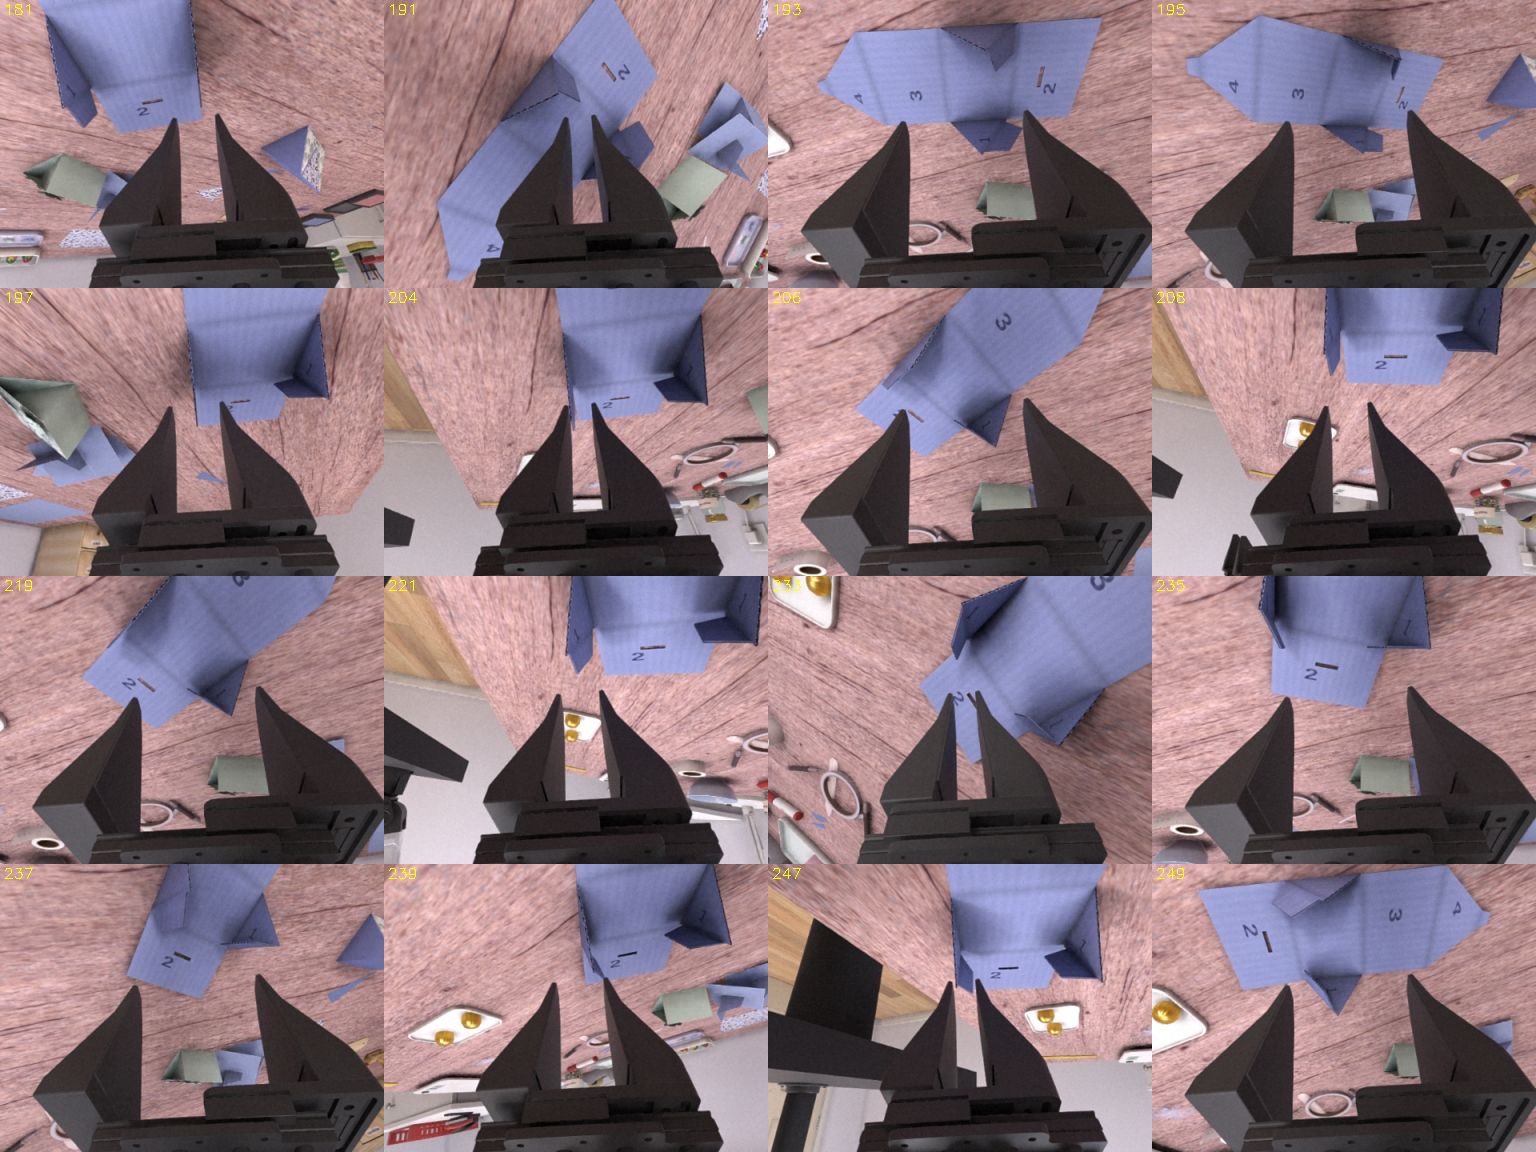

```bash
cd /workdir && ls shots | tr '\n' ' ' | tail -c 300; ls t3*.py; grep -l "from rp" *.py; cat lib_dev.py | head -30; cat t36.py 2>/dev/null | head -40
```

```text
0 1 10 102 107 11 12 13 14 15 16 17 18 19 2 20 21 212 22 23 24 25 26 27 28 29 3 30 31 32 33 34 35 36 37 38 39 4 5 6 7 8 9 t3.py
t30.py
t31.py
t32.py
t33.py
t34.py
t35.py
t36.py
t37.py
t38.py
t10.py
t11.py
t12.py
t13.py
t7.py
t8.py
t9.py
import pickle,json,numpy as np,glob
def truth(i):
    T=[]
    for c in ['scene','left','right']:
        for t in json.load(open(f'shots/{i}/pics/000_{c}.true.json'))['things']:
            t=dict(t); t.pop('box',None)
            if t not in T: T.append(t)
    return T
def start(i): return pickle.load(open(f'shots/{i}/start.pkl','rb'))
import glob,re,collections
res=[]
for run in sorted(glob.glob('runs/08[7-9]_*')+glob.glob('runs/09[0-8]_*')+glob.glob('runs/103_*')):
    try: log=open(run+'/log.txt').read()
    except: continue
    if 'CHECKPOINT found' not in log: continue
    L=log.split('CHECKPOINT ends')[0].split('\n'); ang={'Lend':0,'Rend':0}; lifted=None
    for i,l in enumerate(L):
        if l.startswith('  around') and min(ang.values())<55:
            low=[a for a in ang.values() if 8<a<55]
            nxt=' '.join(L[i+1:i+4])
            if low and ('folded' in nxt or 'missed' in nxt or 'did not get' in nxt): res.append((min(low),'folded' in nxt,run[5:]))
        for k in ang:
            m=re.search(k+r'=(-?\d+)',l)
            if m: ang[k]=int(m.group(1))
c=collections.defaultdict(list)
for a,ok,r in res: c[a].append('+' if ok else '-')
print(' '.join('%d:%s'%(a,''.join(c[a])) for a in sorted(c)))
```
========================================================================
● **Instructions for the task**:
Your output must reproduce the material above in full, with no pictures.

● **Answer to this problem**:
```bash
cd /workdir && ls shots | tr '\n' ' ' | tail -c 300; ls t3*.py; grep -l "from rp" *.py; cat lib_dev.py | head -30; cat t36.py 2>/dev/null | head -40
```

```text
0 1 10 102 107 11 12 13 14 15 16 17 18 19 2 20 21 212 22 23 24 25 26 27 28 29 3 30 31 32 33 34 35 36 37 38 39 4 5 6 7 8 9 t3.py
t30.py
t31.py
t32.py
t33.py
t34.py
t35.py
t36.py
t37.py
t38.py
t10.py
t11.py
t12.py
t13.py
t7.py
t8.py
t9.py
import pickle,json,numpy as np,glob
def truth(i):
    T=[]
    for c in ['scene','left','right']:
        for t in json.load(open(f'shots/{i}/pics/000_{c}.true.json'))['things']:
            t=dict(t); t.pop('box',None)
            if t not in T: T.append(t)
    return T
def start(i): return pickle.load(open(f'shots/{i}/start.pkl','rb'))
import glob,re,collections
res=[]
for run in sorted(glob.glob('runs/08[7-9]_*')+glob.glob('runs/09[0-8]_*')+glob.glob('runs/103_*')):
    try: log=open(run+'/log.txt').read()
    except: continue
    if 'CHECKPOINT found' not in log: continue
    L=log.split('CHECKPOINT ends')[0].split('\n'); ang={'Lend':0,'Rend':0}; lifted=None
    for i,l in enumerate(L):
        if l.startswith('  around') and min(ang.values())<55:
            low=[a for a in ang.values() if 8<a<55]
            nxt=' '.join(L[i+1:i+4])
            if low and ('folded' in nxt or 'missed' in nxt or 'did not get' in nxt): res.append((min(low),'folded' in nxt,run[5:]))
        for k in ang:
            m=re.search(k+r'=(-?\d+)',l)
            if m: ang[k]=int(m.group(1))
c=collections.defaultdict(list)
for a,ok,r in res: c[a].append('+' if ok else '-')
print(' '.join('%d:%s'%(a,''.join(c[a])) for a in sorted(c)))
```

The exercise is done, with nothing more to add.